The home's interior details are refreshingly simple yet solid. "[Brookgreen Cottage] is different," says Ron, "but we didn't use anything you couldn't go to the store and buy. It's simply about being creative." The moldings and other details, all standard materials, are combined in innovative ways. "I find the house very peaceful because it is so simple," adds Steve.
A 15-foot-deep screened porch at the rear provides additional living and dining space with views of the garden. "Originally, we had 12 feet of porch," says Ryan. "But by making it 15 feet deep, the porch becomes more than a passageway to the garden. It becomes an outdoor room." Because it faces almost due south, the deeper porch produces shade for the inner rooms on hot summer days. In the winter, a lower sun angle strikes the concrete floor and helps heat the interior.

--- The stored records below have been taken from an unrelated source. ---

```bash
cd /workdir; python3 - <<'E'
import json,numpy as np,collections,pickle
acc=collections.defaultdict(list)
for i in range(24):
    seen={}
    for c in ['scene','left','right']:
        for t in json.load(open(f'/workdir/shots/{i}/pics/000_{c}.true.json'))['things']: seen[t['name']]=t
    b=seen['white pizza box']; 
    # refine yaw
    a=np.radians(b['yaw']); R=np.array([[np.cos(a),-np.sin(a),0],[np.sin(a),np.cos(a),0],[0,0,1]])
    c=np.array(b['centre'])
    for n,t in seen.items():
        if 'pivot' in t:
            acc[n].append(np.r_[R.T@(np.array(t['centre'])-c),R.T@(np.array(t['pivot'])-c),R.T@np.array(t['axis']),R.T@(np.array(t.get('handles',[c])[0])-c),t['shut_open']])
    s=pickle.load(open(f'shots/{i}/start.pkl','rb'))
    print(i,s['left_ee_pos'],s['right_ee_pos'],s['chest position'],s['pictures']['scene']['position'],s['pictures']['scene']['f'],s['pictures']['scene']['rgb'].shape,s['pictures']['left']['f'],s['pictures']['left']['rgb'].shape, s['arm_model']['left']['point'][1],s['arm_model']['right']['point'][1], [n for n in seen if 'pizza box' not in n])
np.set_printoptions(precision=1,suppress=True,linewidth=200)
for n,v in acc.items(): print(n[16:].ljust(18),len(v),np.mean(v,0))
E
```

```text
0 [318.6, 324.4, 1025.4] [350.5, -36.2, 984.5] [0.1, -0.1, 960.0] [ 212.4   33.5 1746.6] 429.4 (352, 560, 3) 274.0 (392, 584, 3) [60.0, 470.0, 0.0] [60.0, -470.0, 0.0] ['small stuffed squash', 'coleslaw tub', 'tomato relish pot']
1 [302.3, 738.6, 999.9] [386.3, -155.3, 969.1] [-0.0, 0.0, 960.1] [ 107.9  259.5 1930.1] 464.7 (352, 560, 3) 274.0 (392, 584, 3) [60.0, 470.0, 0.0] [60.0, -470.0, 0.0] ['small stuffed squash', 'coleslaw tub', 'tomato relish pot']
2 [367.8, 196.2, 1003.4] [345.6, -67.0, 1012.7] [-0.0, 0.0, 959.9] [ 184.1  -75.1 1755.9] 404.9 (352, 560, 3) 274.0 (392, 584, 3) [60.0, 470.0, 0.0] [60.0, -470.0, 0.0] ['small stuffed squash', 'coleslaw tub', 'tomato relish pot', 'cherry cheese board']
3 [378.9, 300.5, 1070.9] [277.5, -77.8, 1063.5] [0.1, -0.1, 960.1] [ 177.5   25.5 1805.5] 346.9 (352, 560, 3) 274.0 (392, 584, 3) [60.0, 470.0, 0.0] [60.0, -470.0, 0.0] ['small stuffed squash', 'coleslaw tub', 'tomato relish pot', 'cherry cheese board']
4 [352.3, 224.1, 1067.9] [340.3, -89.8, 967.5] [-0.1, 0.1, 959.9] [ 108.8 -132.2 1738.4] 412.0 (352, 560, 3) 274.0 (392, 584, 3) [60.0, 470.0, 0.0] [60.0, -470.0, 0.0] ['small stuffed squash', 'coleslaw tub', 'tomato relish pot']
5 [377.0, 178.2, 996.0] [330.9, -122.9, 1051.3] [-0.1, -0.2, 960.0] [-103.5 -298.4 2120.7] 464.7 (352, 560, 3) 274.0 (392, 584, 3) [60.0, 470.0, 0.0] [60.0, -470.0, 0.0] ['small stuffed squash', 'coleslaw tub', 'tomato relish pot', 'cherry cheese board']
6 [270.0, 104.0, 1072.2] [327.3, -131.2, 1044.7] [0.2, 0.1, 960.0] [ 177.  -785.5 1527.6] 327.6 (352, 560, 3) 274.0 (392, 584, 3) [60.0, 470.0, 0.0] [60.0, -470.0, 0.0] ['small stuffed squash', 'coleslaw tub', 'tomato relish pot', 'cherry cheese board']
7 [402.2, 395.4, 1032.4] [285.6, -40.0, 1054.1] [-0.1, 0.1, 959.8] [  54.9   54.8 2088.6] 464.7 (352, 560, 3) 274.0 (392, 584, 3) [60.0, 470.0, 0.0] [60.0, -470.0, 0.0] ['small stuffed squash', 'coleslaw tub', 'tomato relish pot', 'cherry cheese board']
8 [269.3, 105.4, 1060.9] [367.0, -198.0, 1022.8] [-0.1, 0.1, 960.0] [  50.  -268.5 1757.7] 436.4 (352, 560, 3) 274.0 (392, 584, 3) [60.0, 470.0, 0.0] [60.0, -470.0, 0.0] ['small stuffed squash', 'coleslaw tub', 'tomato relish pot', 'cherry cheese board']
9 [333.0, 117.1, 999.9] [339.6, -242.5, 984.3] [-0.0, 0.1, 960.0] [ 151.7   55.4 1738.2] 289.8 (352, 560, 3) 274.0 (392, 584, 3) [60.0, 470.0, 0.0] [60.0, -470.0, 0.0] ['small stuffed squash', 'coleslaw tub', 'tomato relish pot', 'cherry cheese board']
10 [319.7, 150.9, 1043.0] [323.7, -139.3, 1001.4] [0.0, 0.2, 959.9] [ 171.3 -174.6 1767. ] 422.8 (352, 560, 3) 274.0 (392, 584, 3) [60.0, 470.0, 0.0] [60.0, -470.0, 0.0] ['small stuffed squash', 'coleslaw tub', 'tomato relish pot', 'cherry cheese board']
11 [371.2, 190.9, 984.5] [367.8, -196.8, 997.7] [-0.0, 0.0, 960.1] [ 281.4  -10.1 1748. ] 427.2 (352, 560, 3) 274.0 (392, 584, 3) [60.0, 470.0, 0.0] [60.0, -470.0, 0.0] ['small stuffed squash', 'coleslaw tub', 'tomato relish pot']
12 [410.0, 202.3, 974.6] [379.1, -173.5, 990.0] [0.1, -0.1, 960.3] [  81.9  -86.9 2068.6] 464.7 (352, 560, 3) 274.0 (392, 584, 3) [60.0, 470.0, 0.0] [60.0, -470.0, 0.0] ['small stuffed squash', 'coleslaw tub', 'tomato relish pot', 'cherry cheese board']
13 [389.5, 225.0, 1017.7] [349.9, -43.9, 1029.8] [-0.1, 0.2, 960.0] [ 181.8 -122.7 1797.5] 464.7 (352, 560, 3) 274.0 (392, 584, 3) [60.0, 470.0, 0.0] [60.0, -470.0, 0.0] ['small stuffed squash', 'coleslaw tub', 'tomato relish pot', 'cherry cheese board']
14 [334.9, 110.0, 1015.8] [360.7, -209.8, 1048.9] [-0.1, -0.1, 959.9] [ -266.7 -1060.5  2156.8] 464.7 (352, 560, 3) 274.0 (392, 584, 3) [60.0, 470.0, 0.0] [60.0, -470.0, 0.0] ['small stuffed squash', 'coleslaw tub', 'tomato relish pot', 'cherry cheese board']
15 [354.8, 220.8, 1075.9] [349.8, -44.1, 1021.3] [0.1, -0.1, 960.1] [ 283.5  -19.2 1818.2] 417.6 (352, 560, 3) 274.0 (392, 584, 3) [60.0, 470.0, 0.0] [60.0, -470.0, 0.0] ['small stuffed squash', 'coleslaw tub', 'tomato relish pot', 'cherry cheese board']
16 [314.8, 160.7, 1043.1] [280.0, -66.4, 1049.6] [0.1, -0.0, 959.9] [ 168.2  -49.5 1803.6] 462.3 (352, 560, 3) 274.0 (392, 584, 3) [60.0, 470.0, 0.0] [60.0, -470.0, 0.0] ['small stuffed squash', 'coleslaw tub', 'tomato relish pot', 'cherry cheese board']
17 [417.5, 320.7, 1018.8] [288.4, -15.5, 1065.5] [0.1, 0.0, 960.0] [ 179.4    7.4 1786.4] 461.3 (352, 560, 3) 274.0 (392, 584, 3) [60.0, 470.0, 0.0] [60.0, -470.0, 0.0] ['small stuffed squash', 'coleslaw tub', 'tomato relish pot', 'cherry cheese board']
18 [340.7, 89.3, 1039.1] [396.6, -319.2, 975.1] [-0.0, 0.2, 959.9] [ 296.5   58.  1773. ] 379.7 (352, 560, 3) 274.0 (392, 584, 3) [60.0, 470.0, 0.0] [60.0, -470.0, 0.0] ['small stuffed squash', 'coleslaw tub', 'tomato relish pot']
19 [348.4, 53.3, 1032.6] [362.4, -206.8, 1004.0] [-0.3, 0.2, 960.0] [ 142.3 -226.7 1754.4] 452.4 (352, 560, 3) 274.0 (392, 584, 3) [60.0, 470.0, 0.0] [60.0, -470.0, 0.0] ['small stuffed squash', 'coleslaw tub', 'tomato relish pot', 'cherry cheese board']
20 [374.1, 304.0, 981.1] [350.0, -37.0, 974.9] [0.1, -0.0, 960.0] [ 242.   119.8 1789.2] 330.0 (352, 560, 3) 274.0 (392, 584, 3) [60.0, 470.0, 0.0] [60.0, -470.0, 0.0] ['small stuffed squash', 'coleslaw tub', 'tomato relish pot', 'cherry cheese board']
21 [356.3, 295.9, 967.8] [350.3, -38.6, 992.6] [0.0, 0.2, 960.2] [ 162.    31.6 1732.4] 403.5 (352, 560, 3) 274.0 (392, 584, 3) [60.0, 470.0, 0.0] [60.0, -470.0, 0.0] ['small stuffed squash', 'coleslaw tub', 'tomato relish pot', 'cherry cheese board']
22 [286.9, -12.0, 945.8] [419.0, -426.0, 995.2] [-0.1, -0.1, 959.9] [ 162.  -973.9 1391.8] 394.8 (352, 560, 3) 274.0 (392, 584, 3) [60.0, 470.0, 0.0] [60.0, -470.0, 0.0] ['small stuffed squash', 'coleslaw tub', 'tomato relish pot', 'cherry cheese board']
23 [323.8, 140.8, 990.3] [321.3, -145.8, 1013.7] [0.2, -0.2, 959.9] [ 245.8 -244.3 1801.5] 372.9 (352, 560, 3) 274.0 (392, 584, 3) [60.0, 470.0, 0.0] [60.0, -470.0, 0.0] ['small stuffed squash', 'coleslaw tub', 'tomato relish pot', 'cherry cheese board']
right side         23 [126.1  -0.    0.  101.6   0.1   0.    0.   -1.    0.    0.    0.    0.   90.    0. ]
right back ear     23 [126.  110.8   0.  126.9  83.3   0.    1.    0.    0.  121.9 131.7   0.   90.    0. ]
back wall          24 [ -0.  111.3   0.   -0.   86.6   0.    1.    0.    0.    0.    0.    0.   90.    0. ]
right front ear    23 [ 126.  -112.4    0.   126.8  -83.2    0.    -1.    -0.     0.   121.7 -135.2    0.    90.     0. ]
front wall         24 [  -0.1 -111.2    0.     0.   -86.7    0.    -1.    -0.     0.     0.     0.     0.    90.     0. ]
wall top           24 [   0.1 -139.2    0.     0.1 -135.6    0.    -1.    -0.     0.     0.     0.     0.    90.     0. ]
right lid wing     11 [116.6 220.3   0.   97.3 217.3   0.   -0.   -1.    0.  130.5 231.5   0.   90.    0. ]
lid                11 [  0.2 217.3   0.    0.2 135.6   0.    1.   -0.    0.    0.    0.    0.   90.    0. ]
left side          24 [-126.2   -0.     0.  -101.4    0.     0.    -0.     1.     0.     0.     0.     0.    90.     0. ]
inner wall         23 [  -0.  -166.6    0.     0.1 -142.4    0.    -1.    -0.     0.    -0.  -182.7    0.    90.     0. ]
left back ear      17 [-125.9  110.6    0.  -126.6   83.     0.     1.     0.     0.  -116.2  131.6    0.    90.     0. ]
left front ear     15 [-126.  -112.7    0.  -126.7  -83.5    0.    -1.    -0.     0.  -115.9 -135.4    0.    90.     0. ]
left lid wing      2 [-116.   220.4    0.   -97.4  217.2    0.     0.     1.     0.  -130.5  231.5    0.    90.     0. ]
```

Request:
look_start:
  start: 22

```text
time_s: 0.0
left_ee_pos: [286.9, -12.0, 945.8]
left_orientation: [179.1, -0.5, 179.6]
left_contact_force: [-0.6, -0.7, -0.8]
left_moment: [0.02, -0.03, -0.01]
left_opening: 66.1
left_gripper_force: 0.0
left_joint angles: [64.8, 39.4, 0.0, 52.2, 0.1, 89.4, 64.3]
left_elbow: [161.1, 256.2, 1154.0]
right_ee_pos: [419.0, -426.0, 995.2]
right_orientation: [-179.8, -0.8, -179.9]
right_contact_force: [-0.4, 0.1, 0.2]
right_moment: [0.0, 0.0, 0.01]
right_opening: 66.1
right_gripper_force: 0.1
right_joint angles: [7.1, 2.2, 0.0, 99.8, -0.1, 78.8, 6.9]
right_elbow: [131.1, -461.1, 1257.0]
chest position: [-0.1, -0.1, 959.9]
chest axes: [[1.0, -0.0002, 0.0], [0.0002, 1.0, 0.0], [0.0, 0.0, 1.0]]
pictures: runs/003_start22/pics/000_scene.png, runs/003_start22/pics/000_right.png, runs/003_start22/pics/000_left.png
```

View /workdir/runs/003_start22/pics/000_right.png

A steeply pitched roof and multiple dormers carve an upstairs out of what would otherwise be unused attic space. Steve worked in a brick band at crawlspace height to lessen the strong vertical push of the exterior's board-and-batten siding. "This band serves as the windowsills and other architectural elements around the house;' he says.

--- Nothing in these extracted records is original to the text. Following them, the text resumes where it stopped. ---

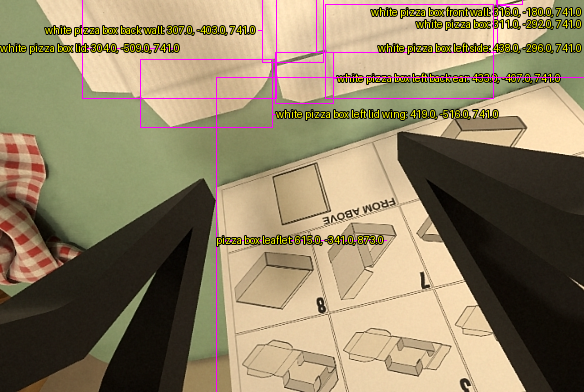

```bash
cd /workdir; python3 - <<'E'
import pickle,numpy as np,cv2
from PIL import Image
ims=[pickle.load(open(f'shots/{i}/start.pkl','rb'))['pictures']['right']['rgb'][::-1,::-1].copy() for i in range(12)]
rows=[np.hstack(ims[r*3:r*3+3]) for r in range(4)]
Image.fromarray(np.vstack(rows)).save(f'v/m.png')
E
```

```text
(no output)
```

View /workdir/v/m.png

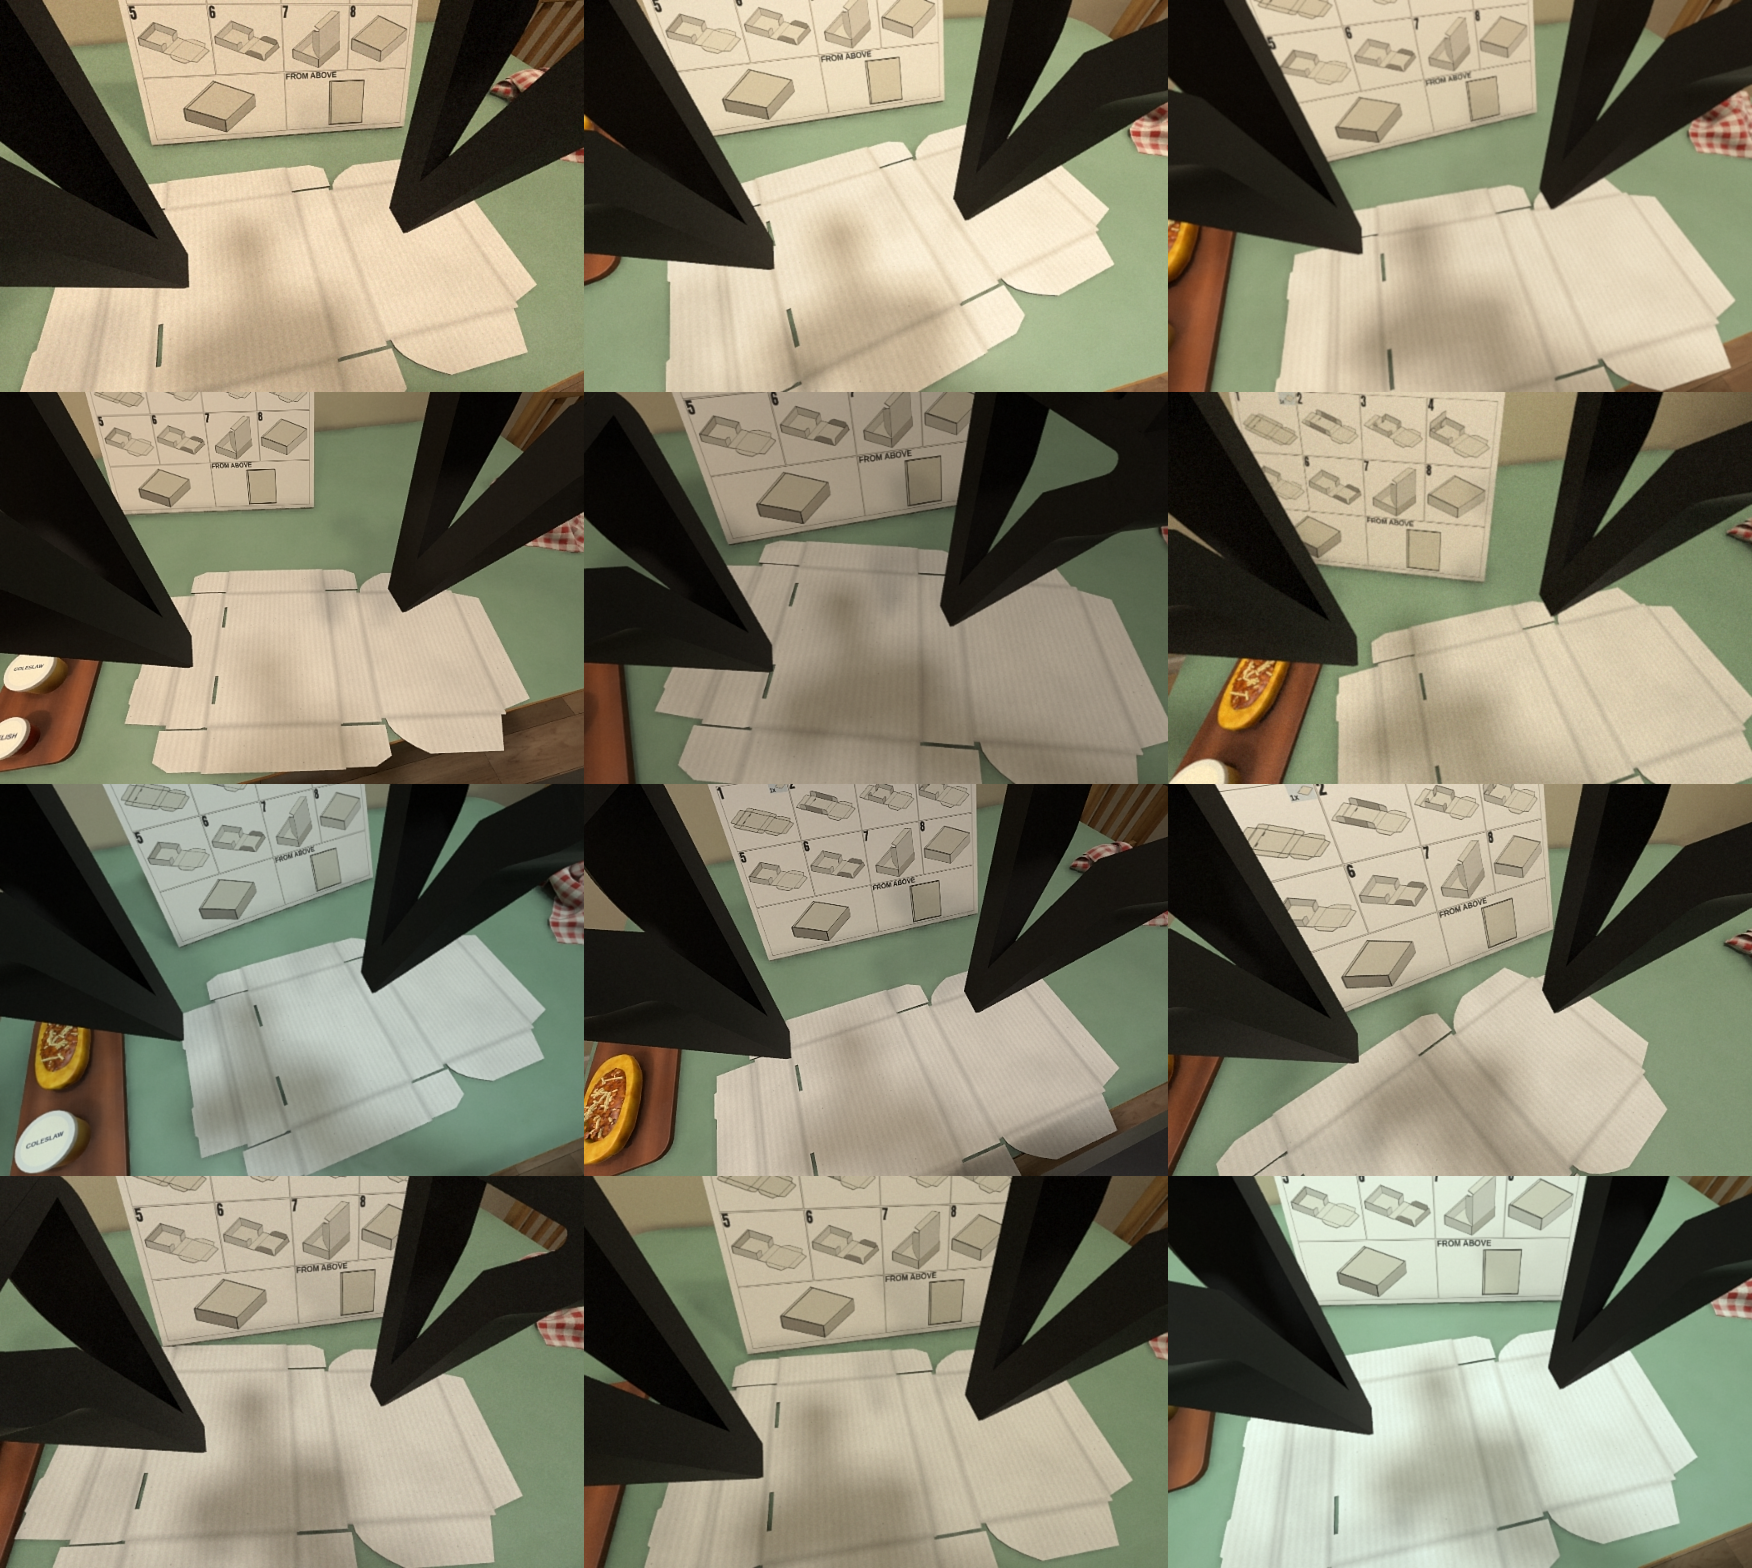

The combination of these familiar exterior elements that reflect the design of the Gardens comprises what could be called a Lowcountry-Brookgreen style. Larry says, "It's a culmination of the architecture you will find in the Gardens, our art of container gardening, and an easy living style."
INSIDE OUT
Brookgreen Cottage's interior draws its spirit from the surrounding landscape. "It's a casual, intimate setting," says interior designer Faye Altman. "This project was so appealing to me because it's a unique concept: showing good design and wonderful ideas in a 2000-square-foot house."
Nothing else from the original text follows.